The Gym Didn't Always Look Like This

Early American fitness culture, when it existed at all, was a pretty different creature from the modern gym experience. The YMCA, founded in the mid-1800s, offered physical activity as part of a broader program of community and moral development. Physical fitness in the early 20th century was often framed in terms of military readiness or civic duty rather than personal wellness.

The commercial gym as we know it — the mirrored walls, the cardio equipment, the free weight section, the monthly contract — is largely a product of the 1970s and 1980s. Gold's Gym opened in Venice, California in 1965. Nautilus machines arrived in the early 1970s. The aerobics craze of the 1980s turned fitness into a mass-market consumer product for the first time.

What drove that explosion wasn't a sudden cultural obsession with health. It was the fact that by the 1980s, a large enough portion of the American middle class had desk jobs that the deficit of daily movement had become physically noticeable. The gym wasn't a luxury — it was a corrective.

Movement as a Luxury Good

There's a class dimension to all of this that's worth sitting with. When physical movement was embedded in labor, it was most available to the people who needed it least — or rather, the people who had no choice but to have it. The wealthy sat at desks and rode in carriages. The working class moved their bodies all day long.

Now the dynamic has partially inverted. Gym memberships, fitness classes, personal trainers, and the time to use them are concentrated among higher-income Americans. The people most likely to work physically demanding jobs today — warehouse workers, delivery drivers, agricultural laborers — often don't have the time or resources to supplement that labor with structured exercise. Meanwhile, knowledge workers with sedentary jobs and disposable income are the ones with Peloton bikes in their spare bedrooms.
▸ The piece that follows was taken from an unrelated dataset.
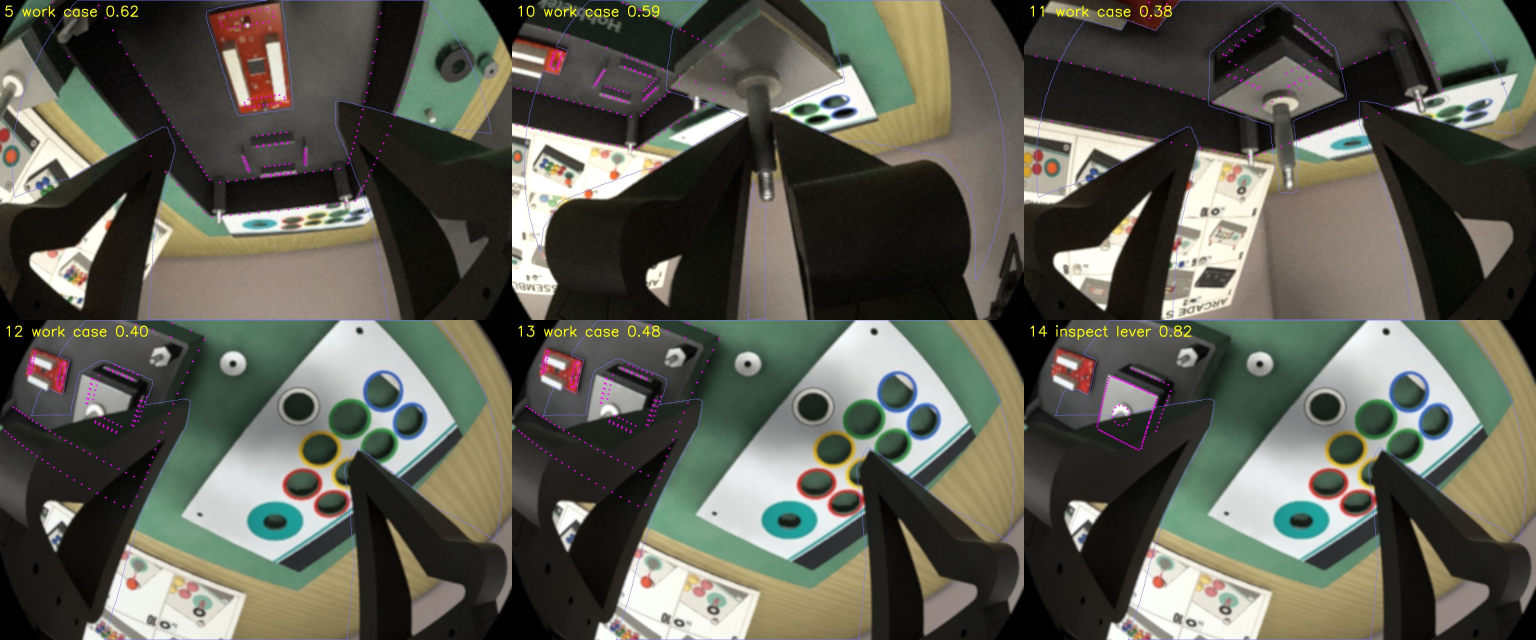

The body still needs movement. That hasn't changed. What's changed is who has to pay to get it, and how much.

What the Treadmill Can't Replicate

There's one thing the gym gives you that the old model of physical labor never really offered: choice. You can stop when you want. You can pick the music. You can decide which muscles to train and which to rest. The movement is voluntary, which means it's also, in some complicated psychological way, an act of self-determination.

What the gym can't give you is the satisfaction of having moved something that needed to be moved. The particular tiredness that comes from building or harvesting or hauling something real. There's a reason so many Americans — including plenty who have gym memberships — also take up gardening or woodworking or trail hiking. The body seems to know the difference between movement that produces something and movement that just burns calories.

The treadmill goes nowhere on purpose. That's both its greatest convenience and its most honest limitation.